Título: Excessos castigados
Autor: Ribeiro, Alex
Fonte: Valor Econômico, 22/08/2008, Eu & Investimento, p. 5
Os economistas já abandonaram há muito a ambição de impedir o surgimento de novas bolhas, que se confundem com a própria história dos mercados financeiros. O exemplo clássico é a mania das tulipas, na Holanda do século XVII, em que investidores compravam bulbos por preços exorbitantes na expectativa de vendê-los mais caro quando as flores abrissem. A bolha da vez é a do mercado americano de hipotecas, com a crise de liquidez subseqüente, que agora completa um ano, a duras penas controlada pelos bancos centrais americano e europeu. Seus desdobramentos mantêm os mercados de crédito tomados pela insegurança, as bolsas patinam em números de franca mediocridade e economias de todos os tamanhos perdem fôlego. No curto prazo, a direção é uma só - para baixo
Neste exato momento, especialistas de todas as partes do mundo juntam os cacos para entender o que deu errado com a miríade de inovações financeiras que, antes de jogar a economia global na primeira grande crise deste milênio, permitiu que parcelas mais pobres da população americana comprassem a casa própria.
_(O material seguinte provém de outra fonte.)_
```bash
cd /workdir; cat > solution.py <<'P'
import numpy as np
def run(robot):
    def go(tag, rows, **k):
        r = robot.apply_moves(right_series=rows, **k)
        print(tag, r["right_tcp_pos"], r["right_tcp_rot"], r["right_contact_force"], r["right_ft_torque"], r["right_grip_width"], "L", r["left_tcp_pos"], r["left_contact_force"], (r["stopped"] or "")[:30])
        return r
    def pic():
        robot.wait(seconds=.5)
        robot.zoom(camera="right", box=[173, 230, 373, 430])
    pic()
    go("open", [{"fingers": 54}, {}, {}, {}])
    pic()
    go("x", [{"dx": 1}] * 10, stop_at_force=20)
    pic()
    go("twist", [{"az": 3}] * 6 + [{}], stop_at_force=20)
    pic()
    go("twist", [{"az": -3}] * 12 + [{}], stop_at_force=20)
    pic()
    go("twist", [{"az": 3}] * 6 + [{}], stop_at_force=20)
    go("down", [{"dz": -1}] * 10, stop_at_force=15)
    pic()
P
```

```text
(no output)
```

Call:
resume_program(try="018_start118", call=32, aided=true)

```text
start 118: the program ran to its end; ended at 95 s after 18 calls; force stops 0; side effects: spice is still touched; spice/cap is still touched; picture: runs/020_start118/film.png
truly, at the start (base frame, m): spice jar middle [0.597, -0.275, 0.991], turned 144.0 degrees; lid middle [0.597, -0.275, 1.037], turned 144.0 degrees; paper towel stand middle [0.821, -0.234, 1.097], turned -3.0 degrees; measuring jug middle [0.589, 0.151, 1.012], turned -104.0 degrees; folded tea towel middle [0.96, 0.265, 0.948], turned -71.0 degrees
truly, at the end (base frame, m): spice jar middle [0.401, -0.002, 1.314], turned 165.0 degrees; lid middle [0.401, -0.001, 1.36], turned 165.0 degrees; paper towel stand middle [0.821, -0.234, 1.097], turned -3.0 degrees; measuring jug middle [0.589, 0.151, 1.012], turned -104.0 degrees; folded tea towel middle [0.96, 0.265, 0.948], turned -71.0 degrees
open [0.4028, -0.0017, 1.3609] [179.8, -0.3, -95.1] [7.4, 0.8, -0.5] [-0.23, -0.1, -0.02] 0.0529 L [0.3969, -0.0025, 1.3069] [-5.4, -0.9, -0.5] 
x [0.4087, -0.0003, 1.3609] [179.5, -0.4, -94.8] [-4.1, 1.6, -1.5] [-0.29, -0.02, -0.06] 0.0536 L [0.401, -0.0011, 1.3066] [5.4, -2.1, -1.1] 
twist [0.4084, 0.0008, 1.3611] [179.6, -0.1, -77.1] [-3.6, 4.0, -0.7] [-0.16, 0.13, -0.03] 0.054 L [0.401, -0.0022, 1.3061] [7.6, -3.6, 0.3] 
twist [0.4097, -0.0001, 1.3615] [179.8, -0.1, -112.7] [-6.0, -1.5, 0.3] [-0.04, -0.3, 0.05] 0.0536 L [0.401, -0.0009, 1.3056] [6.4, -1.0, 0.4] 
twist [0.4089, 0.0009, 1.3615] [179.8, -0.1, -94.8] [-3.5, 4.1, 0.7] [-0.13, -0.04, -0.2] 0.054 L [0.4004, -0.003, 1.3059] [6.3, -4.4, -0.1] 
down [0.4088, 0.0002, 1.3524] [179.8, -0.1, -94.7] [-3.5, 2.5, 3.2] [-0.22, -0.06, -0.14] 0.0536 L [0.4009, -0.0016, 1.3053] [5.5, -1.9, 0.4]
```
Rogerio Pallatta / Valor Marcio Garcia, da PUC-Rio: O Brasil entrou tarde na securitização, mas agora "podemos nos beneficiar do aprendizado que ocorre nas economias desenvolvidas" Impotentes para evitar o surgimento de novos desequilíbrios, os reguladores internacionais se agarram a um ponto de honra: impedir que a próxima crise seja cópia exata da mais recente. Antecipam-se excessos regulatórios, como pesadas exigências de capital. "Crises financeiras são como epidemias", diz Alessandra Montini, professora de finanças da Fundação Instituto de Administração (FIA). "Sabemos muito bem como combater a última delas, mas não temos muita idéia do que está por vir."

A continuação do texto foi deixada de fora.